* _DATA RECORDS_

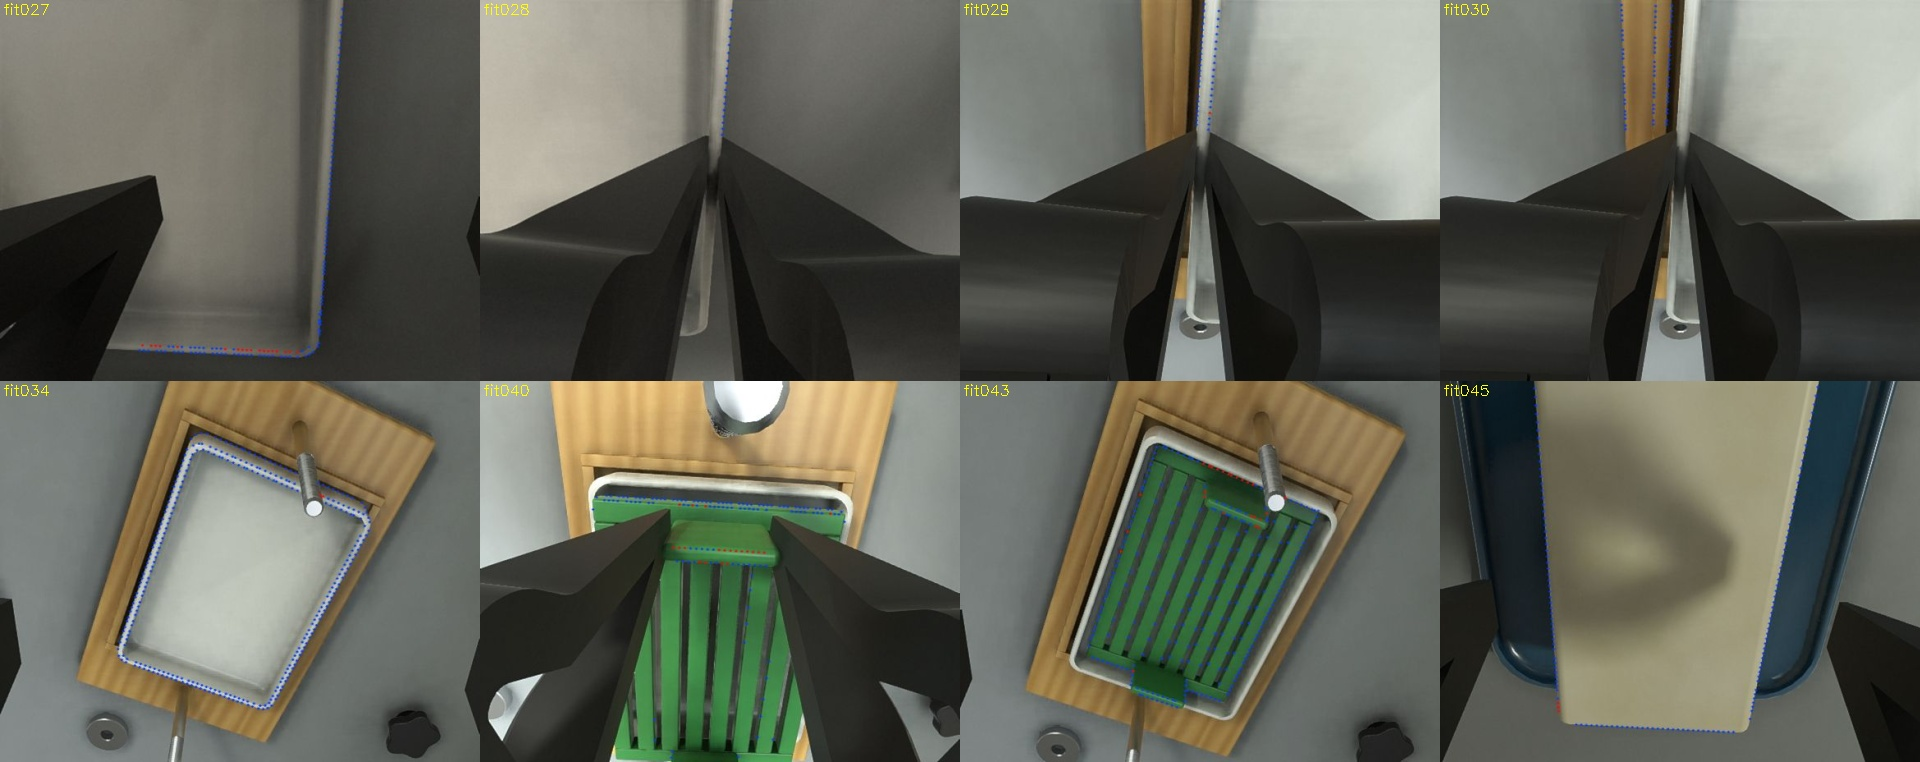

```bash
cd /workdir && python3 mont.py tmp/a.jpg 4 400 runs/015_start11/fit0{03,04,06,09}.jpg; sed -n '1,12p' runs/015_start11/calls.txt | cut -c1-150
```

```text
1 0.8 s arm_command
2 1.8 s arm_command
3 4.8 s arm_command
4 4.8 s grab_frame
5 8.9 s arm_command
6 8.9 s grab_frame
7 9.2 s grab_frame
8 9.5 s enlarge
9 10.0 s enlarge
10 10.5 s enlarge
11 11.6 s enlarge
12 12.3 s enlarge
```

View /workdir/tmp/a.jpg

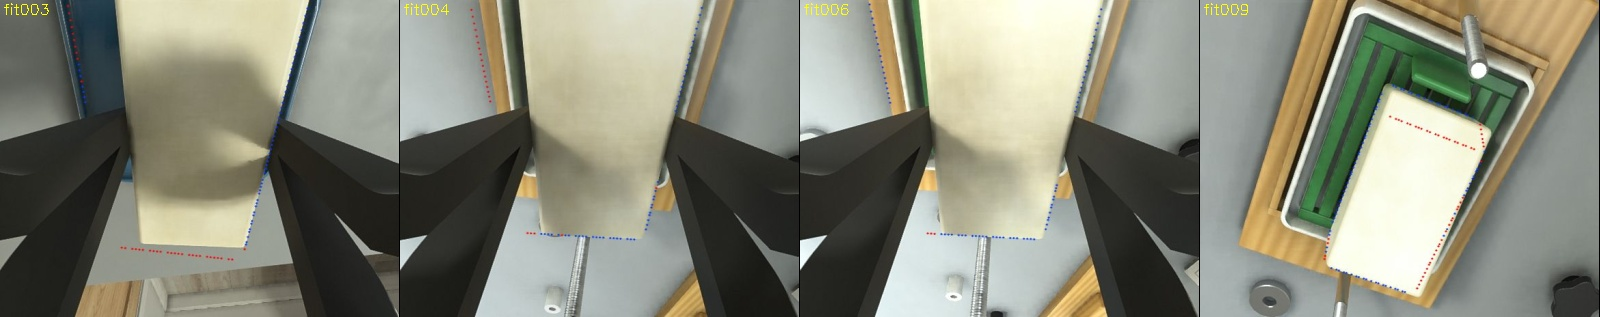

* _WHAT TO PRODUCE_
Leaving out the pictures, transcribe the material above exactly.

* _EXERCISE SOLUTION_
```bash
cd /workdir && python3 mont.py tmp/a.jpg 4 400 runs/015_start11/fit0{03,04,06,09}.jpg; sed -n '1,12p' runs/015_start11/calls.txt | cut -c1-150
```

```text
1 0.8 s arm_command
2 1.8 s arm_command
3 4.8 s arm_command
4 4.8 s grab_frame
5 8.9 s arm_command
6 8.9 s grab_frame
7 9.2 s grab_frame
8 9.5 s enlarge
9 10.0 s enlarge
10 10.5 s enlarge
11 11.6 s enlarge
12 12.3 s enlarge
```

View /workdir/tmp/a.jpg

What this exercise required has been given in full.